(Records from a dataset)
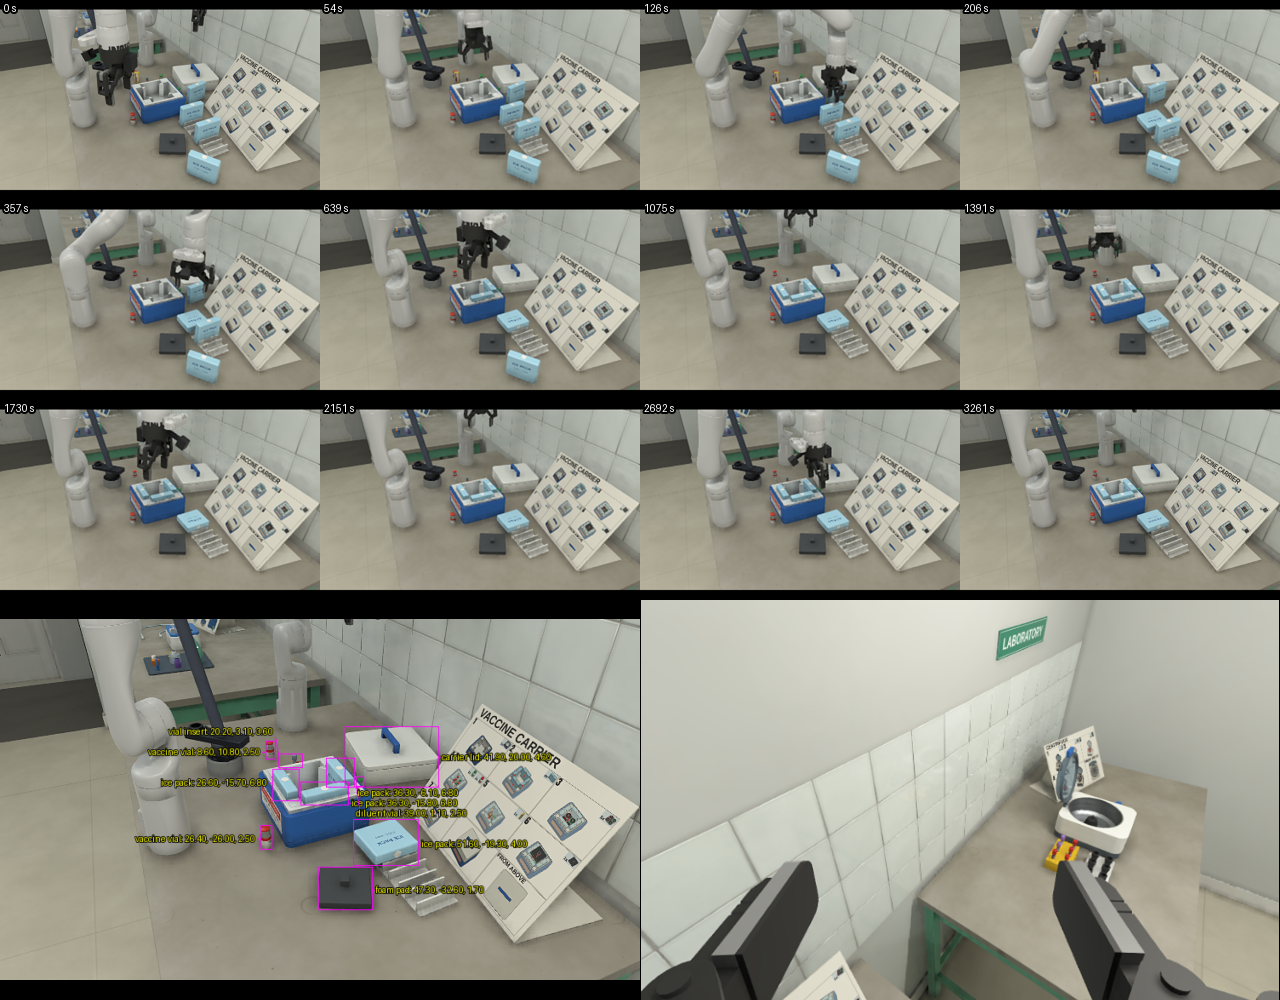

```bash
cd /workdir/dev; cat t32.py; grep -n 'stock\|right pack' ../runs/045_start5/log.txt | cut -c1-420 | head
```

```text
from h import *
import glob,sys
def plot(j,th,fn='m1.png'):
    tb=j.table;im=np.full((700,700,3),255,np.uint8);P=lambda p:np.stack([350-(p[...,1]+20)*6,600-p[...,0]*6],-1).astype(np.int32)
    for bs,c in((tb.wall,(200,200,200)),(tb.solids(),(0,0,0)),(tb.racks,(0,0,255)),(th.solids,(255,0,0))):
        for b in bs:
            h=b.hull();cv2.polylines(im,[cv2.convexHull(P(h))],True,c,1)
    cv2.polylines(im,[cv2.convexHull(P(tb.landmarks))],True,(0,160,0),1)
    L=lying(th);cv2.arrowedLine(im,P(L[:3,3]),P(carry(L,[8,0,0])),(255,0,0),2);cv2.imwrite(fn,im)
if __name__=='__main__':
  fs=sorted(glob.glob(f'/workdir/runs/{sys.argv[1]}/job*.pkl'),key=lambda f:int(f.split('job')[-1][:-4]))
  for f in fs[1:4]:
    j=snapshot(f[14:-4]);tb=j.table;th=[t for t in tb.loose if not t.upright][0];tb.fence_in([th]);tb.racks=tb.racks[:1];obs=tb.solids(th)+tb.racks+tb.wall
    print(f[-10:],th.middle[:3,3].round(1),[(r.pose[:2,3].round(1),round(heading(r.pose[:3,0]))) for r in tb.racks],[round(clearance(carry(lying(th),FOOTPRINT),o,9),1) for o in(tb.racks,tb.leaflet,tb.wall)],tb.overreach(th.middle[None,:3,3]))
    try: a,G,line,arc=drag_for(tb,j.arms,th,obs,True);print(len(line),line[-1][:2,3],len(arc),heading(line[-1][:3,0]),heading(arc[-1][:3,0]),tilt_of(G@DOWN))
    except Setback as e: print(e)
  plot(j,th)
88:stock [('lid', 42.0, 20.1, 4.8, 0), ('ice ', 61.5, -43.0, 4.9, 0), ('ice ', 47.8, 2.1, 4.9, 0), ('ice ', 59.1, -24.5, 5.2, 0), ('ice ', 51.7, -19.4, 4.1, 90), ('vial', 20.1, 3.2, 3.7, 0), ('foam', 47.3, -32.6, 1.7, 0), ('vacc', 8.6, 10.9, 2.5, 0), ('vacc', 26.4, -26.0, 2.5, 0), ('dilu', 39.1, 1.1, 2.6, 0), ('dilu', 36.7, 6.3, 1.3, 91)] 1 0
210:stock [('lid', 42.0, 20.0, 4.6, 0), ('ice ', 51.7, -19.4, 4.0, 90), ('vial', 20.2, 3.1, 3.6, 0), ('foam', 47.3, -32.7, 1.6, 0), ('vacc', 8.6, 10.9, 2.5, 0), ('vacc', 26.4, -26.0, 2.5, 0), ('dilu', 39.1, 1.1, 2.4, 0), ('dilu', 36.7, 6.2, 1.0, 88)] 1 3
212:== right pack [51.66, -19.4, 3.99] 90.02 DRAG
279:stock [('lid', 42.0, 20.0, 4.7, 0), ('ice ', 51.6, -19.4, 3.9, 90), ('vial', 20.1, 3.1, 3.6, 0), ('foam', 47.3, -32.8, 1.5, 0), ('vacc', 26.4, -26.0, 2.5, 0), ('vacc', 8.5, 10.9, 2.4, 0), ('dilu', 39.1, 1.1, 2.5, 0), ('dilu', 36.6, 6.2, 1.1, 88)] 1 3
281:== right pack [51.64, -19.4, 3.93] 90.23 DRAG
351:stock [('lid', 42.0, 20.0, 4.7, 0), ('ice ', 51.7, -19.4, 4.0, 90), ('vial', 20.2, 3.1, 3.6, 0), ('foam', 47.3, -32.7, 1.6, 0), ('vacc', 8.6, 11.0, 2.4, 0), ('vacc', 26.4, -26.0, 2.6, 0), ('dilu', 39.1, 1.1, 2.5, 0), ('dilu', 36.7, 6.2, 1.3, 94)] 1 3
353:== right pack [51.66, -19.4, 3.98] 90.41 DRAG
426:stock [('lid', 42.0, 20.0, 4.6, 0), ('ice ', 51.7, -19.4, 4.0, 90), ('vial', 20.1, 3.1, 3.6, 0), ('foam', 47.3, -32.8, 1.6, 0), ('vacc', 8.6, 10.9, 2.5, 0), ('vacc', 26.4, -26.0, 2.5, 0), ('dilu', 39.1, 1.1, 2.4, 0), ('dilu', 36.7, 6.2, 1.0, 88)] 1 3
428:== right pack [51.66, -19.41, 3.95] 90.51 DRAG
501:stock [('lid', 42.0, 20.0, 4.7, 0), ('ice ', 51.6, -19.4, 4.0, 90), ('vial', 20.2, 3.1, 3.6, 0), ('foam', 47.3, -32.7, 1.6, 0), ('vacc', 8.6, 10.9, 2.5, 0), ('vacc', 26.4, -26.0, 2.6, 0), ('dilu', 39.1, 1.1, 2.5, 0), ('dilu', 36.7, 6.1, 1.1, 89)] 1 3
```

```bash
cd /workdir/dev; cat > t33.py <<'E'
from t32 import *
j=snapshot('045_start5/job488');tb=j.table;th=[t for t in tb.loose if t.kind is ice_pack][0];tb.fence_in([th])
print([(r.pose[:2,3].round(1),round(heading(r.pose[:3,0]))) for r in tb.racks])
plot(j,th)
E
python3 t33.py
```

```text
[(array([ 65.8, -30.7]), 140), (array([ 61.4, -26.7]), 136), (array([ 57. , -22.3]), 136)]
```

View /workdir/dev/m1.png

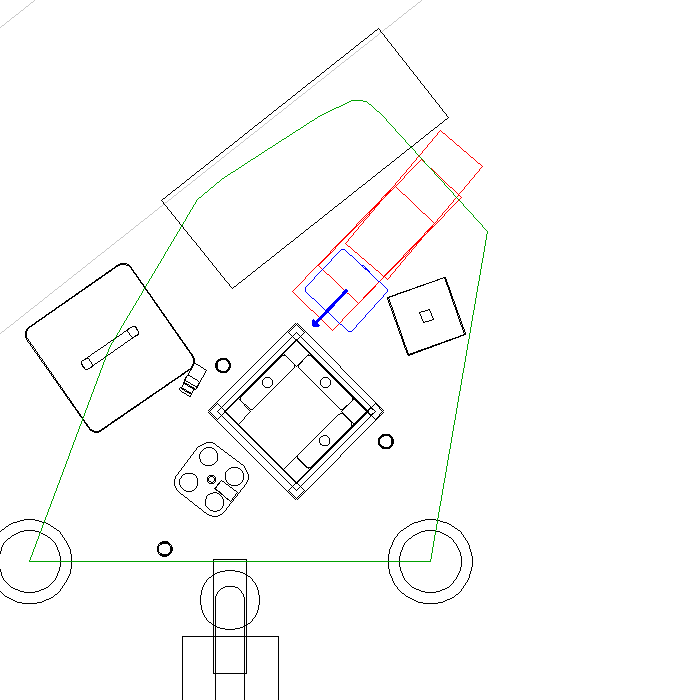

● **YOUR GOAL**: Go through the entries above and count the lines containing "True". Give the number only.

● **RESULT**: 3